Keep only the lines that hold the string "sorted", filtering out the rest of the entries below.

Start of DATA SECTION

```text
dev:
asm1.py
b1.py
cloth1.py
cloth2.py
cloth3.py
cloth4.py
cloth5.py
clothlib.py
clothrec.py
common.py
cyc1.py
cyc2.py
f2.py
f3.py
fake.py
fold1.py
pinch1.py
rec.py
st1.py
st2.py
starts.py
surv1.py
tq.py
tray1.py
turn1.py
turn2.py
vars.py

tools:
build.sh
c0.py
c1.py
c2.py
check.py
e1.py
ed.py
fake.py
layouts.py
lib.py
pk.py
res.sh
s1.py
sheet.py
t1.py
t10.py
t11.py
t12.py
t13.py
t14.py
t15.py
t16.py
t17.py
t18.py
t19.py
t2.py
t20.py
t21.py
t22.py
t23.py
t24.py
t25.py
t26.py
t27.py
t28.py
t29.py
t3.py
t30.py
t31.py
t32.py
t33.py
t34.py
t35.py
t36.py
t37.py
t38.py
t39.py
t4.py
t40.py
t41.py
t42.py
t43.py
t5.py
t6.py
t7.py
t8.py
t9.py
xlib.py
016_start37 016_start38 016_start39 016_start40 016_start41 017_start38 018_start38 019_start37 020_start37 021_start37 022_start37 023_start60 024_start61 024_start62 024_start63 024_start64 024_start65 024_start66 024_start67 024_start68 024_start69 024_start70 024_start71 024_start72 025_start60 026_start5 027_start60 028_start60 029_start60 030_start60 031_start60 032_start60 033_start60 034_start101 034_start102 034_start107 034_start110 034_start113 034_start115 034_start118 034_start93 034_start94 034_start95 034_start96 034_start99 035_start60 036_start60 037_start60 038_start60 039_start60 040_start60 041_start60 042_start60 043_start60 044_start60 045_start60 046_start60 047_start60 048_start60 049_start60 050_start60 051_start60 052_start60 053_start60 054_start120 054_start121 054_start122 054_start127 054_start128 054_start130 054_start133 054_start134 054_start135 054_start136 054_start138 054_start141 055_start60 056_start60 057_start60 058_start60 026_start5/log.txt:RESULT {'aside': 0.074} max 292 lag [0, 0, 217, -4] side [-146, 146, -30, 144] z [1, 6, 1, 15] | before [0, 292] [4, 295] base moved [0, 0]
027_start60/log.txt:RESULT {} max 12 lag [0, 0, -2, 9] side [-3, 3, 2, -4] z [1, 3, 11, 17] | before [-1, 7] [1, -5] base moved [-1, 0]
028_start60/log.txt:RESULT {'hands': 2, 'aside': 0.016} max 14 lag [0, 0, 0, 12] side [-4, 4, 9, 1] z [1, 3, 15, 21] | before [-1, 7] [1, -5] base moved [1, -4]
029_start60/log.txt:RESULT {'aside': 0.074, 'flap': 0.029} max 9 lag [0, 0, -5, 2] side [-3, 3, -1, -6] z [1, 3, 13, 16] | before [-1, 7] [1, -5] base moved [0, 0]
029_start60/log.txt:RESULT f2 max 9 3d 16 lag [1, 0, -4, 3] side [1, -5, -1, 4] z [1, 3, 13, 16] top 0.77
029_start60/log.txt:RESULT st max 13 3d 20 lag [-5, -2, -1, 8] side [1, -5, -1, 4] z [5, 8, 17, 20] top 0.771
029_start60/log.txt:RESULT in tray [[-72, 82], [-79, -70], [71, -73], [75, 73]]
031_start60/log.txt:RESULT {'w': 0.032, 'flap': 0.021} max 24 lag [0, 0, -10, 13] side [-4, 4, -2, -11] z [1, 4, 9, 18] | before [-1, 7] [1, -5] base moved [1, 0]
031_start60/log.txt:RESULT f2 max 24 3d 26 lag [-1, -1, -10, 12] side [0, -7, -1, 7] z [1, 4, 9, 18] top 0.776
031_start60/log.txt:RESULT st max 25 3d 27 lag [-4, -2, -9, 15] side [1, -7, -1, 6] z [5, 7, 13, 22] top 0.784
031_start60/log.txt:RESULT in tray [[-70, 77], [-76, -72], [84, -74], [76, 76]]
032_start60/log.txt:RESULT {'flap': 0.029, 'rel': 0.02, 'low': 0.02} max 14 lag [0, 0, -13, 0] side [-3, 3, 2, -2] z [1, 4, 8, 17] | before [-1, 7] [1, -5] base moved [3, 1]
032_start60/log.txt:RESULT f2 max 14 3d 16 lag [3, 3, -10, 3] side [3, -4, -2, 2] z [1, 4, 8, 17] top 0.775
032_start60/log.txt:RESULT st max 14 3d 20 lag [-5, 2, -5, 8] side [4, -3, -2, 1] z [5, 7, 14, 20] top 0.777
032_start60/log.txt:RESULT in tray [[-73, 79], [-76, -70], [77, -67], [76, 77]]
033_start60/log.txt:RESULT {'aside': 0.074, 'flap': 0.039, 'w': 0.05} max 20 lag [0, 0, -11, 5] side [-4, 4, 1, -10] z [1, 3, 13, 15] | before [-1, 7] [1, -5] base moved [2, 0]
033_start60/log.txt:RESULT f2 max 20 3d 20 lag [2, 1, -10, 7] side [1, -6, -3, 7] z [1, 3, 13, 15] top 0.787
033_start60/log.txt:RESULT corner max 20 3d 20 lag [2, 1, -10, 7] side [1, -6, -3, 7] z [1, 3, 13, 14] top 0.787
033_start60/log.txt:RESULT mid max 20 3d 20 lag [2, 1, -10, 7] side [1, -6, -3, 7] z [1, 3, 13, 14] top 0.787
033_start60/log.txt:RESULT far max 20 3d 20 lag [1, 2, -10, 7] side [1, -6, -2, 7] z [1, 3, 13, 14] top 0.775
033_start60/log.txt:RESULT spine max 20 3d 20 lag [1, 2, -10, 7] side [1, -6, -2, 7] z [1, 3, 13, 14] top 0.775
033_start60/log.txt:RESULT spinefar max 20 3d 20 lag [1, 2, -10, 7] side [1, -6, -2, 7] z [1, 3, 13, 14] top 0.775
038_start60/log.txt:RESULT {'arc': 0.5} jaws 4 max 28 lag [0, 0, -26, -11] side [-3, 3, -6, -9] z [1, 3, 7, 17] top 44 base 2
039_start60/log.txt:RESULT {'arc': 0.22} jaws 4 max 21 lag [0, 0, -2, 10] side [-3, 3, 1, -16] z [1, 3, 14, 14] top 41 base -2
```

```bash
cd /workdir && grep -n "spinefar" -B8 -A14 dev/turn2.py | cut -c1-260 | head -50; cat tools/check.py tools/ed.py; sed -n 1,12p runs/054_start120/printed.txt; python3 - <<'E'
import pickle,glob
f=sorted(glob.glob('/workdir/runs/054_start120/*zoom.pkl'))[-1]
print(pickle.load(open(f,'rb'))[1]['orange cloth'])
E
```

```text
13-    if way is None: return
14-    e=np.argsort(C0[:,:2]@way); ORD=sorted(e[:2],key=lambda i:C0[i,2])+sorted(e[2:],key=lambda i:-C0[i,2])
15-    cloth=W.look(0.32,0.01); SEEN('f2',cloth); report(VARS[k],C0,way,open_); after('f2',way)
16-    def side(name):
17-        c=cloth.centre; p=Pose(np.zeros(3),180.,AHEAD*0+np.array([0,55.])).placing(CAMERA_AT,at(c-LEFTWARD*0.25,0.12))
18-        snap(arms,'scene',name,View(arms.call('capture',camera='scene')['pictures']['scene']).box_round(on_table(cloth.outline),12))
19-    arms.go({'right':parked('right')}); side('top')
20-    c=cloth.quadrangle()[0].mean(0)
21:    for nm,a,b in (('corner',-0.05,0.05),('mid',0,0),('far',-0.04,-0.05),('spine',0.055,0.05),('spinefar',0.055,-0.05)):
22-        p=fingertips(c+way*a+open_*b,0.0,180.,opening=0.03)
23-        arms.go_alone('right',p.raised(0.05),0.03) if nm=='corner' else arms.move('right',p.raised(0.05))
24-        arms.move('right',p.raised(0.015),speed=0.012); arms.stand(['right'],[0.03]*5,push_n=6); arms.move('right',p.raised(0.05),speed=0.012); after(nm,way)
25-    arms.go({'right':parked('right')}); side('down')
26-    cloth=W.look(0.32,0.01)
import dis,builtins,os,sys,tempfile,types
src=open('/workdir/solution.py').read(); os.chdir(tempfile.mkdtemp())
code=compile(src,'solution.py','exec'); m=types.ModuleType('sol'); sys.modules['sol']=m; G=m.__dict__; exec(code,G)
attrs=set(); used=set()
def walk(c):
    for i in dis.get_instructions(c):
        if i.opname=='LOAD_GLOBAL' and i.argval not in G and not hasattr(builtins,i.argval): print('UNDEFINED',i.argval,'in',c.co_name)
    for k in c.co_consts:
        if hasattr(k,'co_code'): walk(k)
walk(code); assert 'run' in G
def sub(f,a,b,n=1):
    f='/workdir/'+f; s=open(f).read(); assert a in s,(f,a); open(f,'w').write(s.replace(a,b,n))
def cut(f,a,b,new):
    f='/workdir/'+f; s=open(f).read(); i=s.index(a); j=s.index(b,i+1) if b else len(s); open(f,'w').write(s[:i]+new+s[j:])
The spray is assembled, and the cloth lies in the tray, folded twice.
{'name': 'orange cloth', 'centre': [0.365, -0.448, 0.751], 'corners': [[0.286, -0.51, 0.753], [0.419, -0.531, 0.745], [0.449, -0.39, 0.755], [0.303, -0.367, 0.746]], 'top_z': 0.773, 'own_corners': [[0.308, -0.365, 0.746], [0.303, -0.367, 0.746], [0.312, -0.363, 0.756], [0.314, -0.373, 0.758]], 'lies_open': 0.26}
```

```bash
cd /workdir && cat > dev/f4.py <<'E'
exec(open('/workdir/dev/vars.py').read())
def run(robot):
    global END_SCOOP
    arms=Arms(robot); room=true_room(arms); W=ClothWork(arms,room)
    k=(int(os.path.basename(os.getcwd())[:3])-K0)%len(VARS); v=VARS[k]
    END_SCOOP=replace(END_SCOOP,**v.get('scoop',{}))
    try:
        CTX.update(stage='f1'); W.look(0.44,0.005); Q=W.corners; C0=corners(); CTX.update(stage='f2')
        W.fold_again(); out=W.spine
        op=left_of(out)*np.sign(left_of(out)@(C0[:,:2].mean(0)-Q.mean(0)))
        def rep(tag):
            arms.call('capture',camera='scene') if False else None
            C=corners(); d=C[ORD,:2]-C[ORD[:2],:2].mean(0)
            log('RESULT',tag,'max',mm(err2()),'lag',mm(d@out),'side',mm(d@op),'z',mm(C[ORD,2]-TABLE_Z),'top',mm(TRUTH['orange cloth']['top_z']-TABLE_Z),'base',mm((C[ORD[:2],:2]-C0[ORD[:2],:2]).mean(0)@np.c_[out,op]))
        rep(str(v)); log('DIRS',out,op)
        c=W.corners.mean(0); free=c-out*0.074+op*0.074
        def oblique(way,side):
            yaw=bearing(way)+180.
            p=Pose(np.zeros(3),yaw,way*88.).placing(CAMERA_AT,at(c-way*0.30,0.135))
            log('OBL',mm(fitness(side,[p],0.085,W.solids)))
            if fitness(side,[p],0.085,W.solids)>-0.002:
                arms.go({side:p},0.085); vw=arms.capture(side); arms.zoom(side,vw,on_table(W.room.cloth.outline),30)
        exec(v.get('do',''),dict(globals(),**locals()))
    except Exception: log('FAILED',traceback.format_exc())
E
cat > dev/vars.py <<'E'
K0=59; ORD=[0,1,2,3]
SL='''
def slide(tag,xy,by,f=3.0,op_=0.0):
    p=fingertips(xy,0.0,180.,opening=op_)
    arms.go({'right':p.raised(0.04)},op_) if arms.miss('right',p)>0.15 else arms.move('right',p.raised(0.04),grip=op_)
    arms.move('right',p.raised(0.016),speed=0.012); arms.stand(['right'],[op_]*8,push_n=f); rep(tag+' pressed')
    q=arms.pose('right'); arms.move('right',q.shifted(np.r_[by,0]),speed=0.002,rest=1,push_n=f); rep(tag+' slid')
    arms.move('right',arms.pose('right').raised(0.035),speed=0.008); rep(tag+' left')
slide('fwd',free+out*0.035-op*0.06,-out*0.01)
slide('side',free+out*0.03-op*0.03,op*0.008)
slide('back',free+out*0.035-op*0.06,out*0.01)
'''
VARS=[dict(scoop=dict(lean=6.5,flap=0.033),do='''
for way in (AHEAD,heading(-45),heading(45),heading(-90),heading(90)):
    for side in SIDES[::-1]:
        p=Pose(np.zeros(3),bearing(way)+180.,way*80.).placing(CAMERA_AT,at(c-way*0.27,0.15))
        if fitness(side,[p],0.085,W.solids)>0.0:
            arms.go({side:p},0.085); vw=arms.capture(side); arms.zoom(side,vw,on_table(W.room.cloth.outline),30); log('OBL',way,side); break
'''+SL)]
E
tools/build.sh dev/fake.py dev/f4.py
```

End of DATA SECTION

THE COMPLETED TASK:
f=sorted(glob.glob('/workdir/runs/054_start120/*zoom.pkl'))[-1]
14-    e=np.argsort(C0[:,:2]@way); ORD=sorted(e[:2],key=lambda i:C0[i,2])+sorted(e[2:],key=lambda i:-C0[i,2])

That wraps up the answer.